On the note of Toronto’s response to Durant’s injury, Toronto wants desperately to win a title. It was a pipe dream for so long that Toronto could even compete, and then the Raptors finally built a pseudo-contender, only to be humbled so many years in a row by LeBron James. It’s surreal, still, that this iteration of the Raptors is even competing for a championship. It finally happened. After 24 years. And with all that destiny in mind, it’s easy to understand why fans – in a primal state during a potential championship-clinching game – could cheer for the idea that Toronto would have an easier path to a win. Perhaps fans were only cheering for the fast-break opportunity, as Kyle Lowry suggested after the game.

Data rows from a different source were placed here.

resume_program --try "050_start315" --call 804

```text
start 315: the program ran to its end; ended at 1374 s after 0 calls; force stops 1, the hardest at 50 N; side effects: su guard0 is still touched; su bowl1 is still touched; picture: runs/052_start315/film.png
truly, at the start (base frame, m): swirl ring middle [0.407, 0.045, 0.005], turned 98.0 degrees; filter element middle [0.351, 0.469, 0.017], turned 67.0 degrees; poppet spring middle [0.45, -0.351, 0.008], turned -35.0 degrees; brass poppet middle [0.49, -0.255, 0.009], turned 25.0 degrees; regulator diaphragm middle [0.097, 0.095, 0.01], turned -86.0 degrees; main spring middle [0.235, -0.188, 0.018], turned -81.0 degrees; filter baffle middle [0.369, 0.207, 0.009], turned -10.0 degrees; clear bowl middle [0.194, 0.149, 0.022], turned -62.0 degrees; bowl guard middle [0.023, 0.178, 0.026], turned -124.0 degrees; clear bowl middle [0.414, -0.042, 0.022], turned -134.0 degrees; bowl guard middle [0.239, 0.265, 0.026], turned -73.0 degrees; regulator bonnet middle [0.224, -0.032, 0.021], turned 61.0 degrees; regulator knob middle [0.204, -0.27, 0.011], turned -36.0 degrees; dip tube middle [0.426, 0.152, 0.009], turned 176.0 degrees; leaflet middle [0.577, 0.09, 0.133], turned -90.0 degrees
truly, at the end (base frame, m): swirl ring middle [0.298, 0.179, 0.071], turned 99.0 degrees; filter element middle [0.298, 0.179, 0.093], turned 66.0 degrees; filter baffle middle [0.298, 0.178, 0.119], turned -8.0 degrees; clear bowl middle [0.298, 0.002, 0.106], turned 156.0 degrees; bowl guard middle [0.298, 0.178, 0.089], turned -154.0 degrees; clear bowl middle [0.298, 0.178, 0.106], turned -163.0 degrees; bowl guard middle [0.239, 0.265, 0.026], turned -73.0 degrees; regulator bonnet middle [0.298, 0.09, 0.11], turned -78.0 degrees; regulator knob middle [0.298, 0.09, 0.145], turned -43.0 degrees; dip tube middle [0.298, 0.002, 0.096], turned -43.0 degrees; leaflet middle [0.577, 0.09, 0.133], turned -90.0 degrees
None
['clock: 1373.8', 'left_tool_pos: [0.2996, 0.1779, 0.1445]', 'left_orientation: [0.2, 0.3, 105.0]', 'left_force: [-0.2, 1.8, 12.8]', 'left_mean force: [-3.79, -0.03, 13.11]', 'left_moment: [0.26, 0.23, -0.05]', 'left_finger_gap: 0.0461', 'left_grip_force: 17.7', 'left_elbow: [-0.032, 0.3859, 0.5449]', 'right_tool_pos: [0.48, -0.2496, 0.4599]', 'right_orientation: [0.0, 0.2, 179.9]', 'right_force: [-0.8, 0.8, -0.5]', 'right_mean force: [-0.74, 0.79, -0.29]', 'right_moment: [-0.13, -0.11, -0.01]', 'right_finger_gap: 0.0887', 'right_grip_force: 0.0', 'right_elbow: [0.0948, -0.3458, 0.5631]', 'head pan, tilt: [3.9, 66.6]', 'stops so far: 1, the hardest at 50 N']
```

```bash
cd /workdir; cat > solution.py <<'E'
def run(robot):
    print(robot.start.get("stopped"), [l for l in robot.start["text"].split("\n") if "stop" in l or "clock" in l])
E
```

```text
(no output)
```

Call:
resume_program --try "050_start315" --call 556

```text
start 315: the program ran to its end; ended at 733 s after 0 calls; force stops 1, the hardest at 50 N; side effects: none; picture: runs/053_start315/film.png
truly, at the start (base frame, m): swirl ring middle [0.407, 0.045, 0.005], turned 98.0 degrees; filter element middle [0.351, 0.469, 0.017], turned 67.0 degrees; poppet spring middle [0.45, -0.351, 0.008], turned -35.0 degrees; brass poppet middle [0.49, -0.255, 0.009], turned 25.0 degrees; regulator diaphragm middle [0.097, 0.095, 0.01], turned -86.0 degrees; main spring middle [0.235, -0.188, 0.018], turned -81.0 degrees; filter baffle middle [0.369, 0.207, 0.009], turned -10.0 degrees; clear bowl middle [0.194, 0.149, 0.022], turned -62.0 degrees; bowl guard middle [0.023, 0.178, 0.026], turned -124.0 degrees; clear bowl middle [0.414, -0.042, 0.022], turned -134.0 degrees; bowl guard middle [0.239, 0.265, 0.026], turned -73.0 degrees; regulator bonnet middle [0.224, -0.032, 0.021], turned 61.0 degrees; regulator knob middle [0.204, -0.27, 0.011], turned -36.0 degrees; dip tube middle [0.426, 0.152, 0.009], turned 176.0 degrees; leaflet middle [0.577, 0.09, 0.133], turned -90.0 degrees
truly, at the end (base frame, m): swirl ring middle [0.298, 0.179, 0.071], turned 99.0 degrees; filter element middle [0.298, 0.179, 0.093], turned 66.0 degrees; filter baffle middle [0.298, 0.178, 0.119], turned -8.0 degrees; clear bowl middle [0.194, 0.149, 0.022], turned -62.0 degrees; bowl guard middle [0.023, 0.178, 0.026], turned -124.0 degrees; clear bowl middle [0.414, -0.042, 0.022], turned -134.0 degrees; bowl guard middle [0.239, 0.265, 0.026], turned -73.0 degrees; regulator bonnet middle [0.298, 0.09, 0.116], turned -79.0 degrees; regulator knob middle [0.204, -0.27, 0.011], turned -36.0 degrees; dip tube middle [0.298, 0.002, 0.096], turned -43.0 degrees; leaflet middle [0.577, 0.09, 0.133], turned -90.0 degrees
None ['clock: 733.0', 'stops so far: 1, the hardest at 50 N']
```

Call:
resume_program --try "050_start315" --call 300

Regardless, Toronto cheered when Durant went down. It happened not only inside the stadium, but in Jurassic Park, and in countless bars and watching parties across the city. It is yet another storyline to distract from the Toronto Raptors being one win away from an NBA Championship.

All the overlapping noise, the splintering of focuses, the disparate paths down which our attention has wandered, has posed one question: does winning matter more than anything? For many Raptors players, they answered that question on Monday night. They valued Durant’s health and happiness over winning a game of basketball, no matter how important. They were legitimately concerned about an opponent, even though his presence meant Toronto was less likely to beat the Warriors. For many of the media members criticizing fandom in Toronto, they answered the question as well. They slammed Toronto for seeming to value winning over Kevin Durant’s health. Steph Curry answered the question explicitly and said that some things are bigger than basketball.

“Everybody gets so wrapped up in chasing championships and the greatness that you see on the floor, but life is more important in terms of caring about an individual,” Curry said.

Life is more important.

Curry said explicitly what so many implied in the aftermath of Durant’s injury: winning isn’t everything. After all, a choice requires a proper counterweight to be a real choice. We value players who want to win above all else, who sacrifice their own health in the pursuit of championships. Durant has been lauded for playing. But do we value players, or organizations, who sacrifice others’ health in the pursuit of championships? Golden State is derided in the same breaths as Durant is praised. It’s the same in theology, where a variety of monotheistic religions explain god’s unclear presence through the idea that faith wouldn’t be faith if we knew the creator to exist beyond any doubt. Faith requires choice.

Winning, too, requires choice. Fandom requires choice. Basketball took a human cost on Monday, and a question was posed as a result. For twenty or thirty minutes after Durant fell to the floor, the biggest stage upon which to winning, the most important victory in the known basketball universe, lost a little bit of value.

I doubt the same will be true by the time game six begins. Within our culture, winning, the value of winning, rolls onward like an unstoppable train. Maybe it can be slowed, but it already felt by the end of game five that winning had returned to its traditional seat as the most valued thing in the world. And Toronto remains the favourite, remains likely to win the championship and redeem its basketball past. It could be a beautiful result in the wake of tragedy. But for a few short minutes, the scales seemed to tip as the meaning behind winning an NBA Championship was weighed against Kevin Durant’s health and happiness. I wish that both sides of the scale could win, that both could be true. I hope that Durant can be happy and healthy at the soonest possible occasion. I hope that the Toronto Raptors win an NBA Championship, and I hope it means everything. But most of all, I wish that the two didn’t have to be set in opposition in the first place.